Ali H. Aslan in Zaman, 21 August 2006

Rights commission warns against Islamophobia

The Islamic Human Rights Commission (IHRC) issued a fresh warning about Islamophobic hysteria today after two men “of Middle-Eastern appearance” were forced off a British-bound flight.

Fearful passengers on board flight ZB 613 from Malaga to Manchester demanded that staff remove them from the plane early on Wednesday. The pair were said to be guilty of “suspicious behaviour” – which amounted to being overheard speaking Arabic, wearing leather jackets on a hot day and checking their watches. Six other passengers refused to board the plane and others flounced off when they heard about it.

The two men were eventually kicked off the flight and questioned by police, before being released without charge.

IHRC chairman Massoud Shadjareh said that the incident was “exactly the type of thing we’ve been so concerned about.” He said:

“There is ever-increasing Islamophobia being implemented in the war on terror. It is counterproductive, not just because it’s going to alienate people who are perceived to be Muslim, but also because terrorists have shown that they will make themselves look completely different to how people perceive them to look. By profiling people on the basis of ethnicity or religion we are actually endangering our lives.”

A spokesman for Monarch Airlines said: “There were two passengers on the flight who came to the attention of the other people because they were apparently acting suspiciously.”

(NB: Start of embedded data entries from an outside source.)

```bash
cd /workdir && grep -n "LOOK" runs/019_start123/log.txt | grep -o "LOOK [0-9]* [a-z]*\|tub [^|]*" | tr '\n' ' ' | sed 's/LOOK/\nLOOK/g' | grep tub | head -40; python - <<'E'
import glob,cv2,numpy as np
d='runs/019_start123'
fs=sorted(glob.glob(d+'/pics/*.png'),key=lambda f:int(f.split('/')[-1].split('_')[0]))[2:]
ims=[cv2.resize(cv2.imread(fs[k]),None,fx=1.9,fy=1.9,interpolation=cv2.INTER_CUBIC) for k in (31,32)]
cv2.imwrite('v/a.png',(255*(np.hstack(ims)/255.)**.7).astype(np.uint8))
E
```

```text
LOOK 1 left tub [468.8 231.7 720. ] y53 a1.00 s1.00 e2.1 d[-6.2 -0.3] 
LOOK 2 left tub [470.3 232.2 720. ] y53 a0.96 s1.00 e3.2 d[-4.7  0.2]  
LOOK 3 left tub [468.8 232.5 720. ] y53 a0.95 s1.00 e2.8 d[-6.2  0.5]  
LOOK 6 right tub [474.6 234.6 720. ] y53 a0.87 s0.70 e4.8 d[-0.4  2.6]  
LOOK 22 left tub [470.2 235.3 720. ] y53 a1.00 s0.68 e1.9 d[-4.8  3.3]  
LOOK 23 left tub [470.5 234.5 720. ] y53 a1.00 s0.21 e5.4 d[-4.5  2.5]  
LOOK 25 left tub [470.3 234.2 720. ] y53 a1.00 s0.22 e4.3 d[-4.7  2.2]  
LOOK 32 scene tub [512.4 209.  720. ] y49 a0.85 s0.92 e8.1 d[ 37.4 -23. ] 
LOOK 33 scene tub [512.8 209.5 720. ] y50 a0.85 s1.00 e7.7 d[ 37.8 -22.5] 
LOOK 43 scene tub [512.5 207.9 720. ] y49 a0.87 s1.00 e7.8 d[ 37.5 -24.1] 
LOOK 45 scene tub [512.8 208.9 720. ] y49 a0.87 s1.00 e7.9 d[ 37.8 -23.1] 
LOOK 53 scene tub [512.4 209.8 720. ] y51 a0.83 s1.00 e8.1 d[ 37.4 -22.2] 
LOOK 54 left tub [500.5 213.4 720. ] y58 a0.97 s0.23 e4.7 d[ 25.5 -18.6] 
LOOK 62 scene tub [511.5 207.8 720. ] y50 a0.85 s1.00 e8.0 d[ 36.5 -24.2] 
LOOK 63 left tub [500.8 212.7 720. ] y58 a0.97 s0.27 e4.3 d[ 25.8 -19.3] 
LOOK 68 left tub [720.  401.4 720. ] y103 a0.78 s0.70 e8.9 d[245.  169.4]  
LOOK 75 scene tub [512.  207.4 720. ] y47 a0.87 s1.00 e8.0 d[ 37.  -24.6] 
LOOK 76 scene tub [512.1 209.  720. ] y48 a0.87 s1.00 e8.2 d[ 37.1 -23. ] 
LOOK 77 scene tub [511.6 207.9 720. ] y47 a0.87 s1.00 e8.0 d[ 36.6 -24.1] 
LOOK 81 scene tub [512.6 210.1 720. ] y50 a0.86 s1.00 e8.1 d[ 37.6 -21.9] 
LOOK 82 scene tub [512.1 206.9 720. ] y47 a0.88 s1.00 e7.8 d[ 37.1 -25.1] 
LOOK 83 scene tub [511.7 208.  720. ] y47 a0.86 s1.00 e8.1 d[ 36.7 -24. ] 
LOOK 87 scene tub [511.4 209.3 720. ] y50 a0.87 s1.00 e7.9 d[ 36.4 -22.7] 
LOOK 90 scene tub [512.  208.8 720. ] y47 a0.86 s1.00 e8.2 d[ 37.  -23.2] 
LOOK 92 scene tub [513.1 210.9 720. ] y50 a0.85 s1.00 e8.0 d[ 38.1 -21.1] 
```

Morning Star, 21 August 2006

‘Don’t mention the religion…’

“How I wish that Betfair had a bet available on the number of times the anchor of tonight’s BBC 10 O’Clock News mentions the religion of the eleven alleged terrorists charged today. I’d plump for zero.

“UPDATE: It took 9 minutes – which included the anchor’s intro, the main report by the Home Affairs Correspondent and the report by the Security Correspondent – before any mention was made that there was a common link of any sort between those charged. So no mention whatsoever of the fact that they were Muslim.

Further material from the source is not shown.